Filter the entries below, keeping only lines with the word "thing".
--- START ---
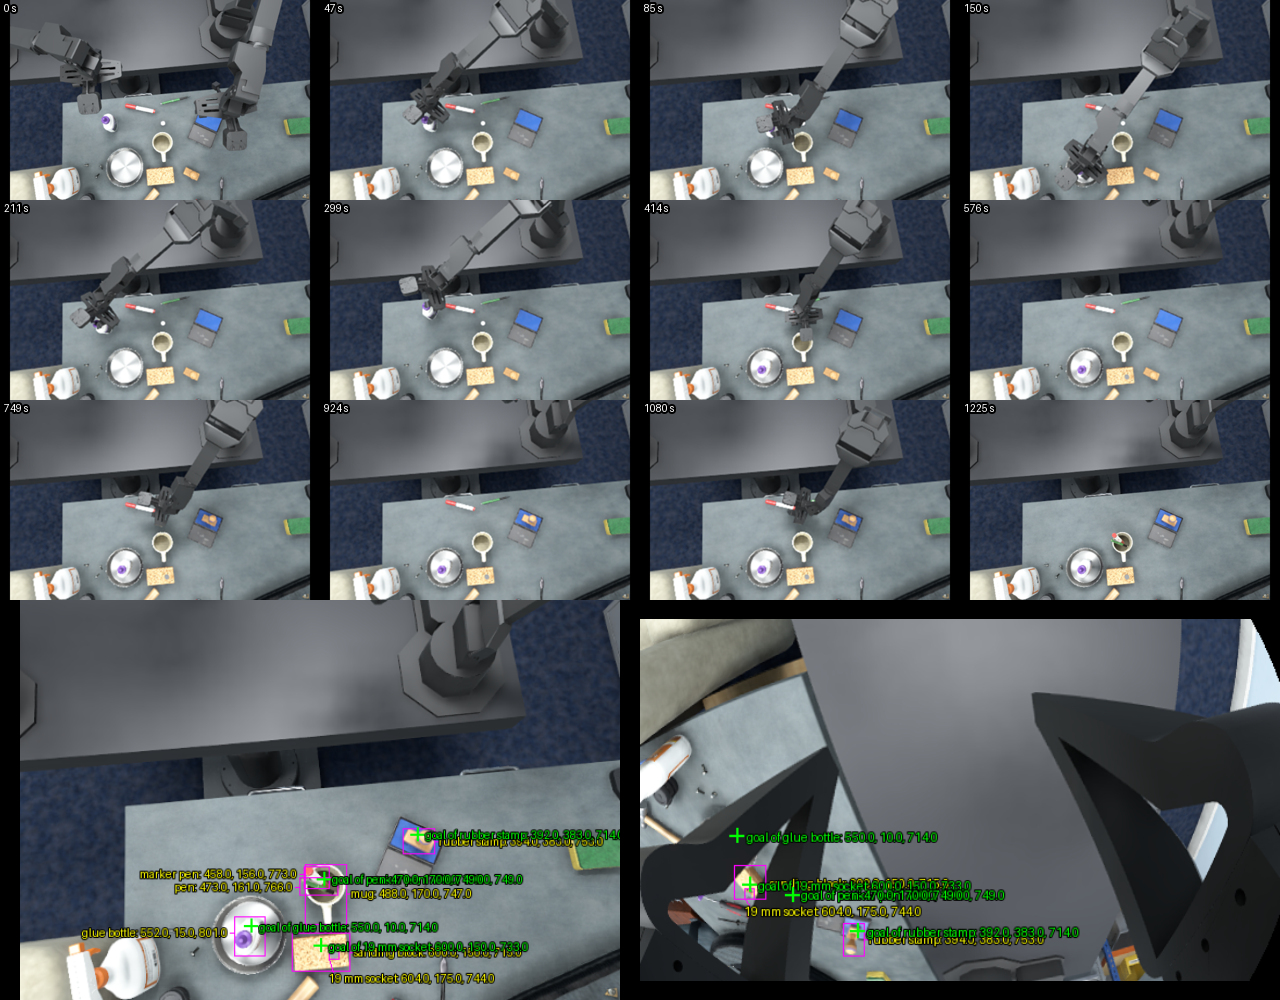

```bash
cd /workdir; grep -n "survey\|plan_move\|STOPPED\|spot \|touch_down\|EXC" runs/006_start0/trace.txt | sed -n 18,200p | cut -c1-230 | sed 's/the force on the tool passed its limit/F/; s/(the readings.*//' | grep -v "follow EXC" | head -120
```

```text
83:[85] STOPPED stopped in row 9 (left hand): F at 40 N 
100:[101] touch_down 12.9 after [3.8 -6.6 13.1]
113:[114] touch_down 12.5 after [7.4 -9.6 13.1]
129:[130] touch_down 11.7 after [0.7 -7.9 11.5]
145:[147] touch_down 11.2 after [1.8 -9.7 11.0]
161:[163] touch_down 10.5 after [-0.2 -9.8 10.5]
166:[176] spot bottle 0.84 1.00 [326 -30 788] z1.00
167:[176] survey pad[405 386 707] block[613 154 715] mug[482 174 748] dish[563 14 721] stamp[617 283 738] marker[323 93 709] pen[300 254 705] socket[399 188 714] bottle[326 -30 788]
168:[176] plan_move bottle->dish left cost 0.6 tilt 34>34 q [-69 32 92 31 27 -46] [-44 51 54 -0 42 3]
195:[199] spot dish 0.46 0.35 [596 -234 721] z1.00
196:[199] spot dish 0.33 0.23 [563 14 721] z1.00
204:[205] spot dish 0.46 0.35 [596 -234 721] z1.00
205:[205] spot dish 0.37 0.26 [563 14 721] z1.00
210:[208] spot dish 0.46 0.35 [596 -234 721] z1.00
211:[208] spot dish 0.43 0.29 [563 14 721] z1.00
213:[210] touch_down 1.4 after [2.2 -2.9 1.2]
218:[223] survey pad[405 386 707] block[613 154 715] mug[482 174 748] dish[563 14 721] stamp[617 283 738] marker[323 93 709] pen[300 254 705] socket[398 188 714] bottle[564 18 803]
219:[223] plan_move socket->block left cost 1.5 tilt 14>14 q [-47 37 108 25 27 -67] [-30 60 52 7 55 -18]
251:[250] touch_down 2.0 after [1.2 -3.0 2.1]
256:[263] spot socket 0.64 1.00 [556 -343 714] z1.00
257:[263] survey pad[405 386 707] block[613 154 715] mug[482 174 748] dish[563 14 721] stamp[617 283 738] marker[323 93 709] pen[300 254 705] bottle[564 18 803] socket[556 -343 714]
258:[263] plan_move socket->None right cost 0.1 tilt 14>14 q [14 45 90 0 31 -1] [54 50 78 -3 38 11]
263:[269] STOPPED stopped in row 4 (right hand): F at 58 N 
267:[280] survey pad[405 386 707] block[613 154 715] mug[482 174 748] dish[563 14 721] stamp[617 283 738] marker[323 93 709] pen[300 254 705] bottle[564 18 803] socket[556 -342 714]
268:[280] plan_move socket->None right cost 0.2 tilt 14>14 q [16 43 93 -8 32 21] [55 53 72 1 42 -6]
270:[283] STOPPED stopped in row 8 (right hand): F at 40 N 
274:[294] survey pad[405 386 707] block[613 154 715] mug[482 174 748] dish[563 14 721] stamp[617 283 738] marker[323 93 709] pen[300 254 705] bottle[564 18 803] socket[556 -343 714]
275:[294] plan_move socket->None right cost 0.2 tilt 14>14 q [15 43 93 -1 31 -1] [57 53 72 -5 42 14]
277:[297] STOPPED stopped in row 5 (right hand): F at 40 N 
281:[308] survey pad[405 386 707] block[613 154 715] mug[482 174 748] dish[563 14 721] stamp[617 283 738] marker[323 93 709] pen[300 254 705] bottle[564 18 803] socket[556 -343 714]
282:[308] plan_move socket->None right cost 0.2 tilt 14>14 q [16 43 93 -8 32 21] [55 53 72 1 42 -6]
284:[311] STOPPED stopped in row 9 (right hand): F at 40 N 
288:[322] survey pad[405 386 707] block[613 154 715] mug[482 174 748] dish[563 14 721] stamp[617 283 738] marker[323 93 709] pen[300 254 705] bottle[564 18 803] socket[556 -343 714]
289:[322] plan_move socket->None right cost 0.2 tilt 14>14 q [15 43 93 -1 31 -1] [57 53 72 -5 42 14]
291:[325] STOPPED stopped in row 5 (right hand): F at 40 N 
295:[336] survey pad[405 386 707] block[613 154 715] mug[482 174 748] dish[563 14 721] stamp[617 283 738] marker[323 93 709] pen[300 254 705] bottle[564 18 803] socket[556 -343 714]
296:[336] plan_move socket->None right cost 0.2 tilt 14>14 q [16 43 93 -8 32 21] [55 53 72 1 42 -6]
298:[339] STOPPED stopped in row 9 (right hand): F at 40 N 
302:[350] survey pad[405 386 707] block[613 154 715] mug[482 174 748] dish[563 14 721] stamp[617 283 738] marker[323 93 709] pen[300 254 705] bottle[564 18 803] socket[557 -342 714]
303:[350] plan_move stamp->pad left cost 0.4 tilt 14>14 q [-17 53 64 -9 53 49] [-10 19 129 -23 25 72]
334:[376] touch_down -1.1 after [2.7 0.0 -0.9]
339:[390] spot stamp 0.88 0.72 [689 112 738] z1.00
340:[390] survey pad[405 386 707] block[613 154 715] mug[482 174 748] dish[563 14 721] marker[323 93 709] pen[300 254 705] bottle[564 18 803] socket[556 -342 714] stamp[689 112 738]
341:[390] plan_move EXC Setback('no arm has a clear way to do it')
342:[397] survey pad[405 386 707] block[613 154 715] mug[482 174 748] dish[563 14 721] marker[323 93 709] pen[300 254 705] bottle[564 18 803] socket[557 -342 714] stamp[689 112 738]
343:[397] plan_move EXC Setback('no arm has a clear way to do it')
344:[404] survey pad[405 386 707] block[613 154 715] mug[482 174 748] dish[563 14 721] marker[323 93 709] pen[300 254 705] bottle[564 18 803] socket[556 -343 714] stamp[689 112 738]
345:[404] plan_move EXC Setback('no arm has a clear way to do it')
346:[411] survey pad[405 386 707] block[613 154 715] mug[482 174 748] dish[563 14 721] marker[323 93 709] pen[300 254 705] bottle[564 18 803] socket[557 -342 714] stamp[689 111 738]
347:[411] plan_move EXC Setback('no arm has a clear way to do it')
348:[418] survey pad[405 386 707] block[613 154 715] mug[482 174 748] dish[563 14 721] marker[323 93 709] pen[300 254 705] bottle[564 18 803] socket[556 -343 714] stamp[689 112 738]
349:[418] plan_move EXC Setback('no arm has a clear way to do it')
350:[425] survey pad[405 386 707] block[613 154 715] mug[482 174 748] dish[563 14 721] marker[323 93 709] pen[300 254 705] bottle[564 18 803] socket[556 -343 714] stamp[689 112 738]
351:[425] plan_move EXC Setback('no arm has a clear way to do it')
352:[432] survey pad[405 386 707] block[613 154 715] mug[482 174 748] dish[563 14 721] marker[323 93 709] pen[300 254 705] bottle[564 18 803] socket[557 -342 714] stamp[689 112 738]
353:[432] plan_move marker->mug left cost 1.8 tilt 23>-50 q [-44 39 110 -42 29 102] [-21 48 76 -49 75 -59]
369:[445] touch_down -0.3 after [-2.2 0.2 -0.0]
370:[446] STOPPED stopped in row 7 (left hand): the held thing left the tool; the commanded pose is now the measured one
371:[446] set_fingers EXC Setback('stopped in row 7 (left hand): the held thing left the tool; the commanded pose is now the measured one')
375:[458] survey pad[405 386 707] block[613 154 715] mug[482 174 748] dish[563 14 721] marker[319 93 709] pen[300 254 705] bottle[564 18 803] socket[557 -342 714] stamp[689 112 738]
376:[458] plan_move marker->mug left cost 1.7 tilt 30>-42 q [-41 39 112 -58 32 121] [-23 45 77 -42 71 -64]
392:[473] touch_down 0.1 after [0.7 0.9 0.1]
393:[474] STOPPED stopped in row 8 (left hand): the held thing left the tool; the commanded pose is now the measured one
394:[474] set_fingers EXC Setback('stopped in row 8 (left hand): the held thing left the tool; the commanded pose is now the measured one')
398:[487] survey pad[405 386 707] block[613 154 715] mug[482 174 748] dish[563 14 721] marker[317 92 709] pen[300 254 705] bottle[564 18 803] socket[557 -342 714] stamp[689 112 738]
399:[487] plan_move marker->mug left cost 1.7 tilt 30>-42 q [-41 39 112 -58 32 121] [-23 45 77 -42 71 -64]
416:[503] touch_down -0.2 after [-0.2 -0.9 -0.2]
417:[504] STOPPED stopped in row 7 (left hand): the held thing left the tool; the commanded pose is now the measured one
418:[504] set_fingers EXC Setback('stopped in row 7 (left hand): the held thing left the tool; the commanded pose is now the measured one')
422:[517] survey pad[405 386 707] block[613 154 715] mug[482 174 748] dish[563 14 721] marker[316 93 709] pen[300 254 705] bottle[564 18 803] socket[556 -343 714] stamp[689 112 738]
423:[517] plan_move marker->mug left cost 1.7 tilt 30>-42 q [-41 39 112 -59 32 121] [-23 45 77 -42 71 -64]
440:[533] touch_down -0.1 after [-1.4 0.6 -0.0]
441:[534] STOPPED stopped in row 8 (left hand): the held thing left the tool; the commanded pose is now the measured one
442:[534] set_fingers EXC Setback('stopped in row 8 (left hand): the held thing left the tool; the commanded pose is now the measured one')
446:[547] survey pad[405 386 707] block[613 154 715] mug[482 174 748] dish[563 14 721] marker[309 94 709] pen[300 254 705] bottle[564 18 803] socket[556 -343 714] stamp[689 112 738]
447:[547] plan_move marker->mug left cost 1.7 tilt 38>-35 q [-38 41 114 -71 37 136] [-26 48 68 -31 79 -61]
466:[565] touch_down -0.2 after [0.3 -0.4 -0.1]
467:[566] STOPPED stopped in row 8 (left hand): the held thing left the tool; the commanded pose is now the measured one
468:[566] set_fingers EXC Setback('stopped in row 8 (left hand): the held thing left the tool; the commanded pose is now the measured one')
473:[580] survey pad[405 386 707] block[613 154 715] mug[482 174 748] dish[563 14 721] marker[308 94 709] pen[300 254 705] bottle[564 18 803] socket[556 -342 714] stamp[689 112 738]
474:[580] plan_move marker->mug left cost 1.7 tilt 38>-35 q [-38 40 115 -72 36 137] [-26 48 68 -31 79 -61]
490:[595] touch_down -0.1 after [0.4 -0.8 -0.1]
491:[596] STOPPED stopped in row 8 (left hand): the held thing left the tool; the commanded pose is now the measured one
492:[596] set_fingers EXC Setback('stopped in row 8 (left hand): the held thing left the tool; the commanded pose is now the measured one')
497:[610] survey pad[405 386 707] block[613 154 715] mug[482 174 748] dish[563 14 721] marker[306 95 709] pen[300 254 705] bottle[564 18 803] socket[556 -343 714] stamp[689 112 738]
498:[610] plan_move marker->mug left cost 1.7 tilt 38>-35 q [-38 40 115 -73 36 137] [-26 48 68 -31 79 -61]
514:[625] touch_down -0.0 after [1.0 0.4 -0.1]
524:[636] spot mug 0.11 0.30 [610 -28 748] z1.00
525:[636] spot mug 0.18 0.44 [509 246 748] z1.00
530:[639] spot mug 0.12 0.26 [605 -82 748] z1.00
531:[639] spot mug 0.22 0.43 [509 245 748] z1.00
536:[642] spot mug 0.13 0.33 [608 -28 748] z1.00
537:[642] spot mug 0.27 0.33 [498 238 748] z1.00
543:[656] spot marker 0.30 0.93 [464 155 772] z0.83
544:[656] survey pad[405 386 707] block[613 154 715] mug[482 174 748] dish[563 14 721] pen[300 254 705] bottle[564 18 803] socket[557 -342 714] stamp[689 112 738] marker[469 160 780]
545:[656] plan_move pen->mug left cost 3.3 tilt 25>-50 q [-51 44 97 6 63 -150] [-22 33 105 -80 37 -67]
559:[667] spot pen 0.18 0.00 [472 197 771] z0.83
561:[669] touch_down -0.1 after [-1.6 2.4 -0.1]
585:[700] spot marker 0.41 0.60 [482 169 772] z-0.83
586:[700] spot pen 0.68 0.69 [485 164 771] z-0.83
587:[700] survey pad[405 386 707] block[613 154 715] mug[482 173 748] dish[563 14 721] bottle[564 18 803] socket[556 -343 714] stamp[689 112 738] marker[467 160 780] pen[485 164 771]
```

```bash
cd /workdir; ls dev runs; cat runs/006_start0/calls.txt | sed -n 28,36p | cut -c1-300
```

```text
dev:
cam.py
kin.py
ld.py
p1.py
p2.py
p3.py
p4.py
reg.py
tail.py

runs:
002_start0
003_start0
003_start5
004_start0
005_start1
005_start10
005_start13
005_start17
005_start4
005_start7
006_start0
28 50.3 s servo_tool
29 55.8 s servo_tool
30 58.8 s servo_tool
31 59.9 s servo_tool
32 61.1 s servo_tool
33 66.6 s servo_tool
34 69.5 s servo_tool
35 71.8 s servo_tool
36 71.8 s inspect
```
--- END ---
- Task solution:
370:[446] STOPPED stopped in row 7 (left hand): the held thing left the tool; the commanded pose is now the measured one
371:[446] set_fingers EXC Setback('stopped in row 7 (left hand): the held thing left the tool; the commanded pose is now the measured one')
393:[474] STOPPED stopped in row 8 (left hand): the held thing left the tool; the commanded pose is now the measured one
394:[474] set_fingers EXC Setback('stopped in row 8 (left hand): the held thing left the tool; the commanded pose is now the measured one')
417:[504] STOPPED stopped in row 7 (left hand): the held thing left the tool; the commanded pose is now the measured one
418:[504] set_fingers EXC Setback('stopped in row 7 (left hand): the held thing left the tool; the commanded pose is now the measured one')
441:[534] STOPPED stopped in row 8 (left hand): the held thing left the tool; the commanded pose is now the measured one
442:[534] set_fingers EXC Setback('stopped in row 8 (left hand): the held thing left the tool; the commanded pose is now the measured one')
467:[566] STOPPED stopped in row 8 (left hand): the held thing left the tool; the commanded pose is now the measured one
468:[566] set_fingers EXC Setback('stopped in row 8 (left hand): the held thing left the tool; the commanded pose is now the measured one')
491:[596] STOPPED stopped in row 8 (left hand): the held thing left the tool; the commanded pose is now the measured one
492:[596] set_fingers EXC Setback('stopped in row 8 (left hand): the held thing left the tool; the commanded pose is now the measured one')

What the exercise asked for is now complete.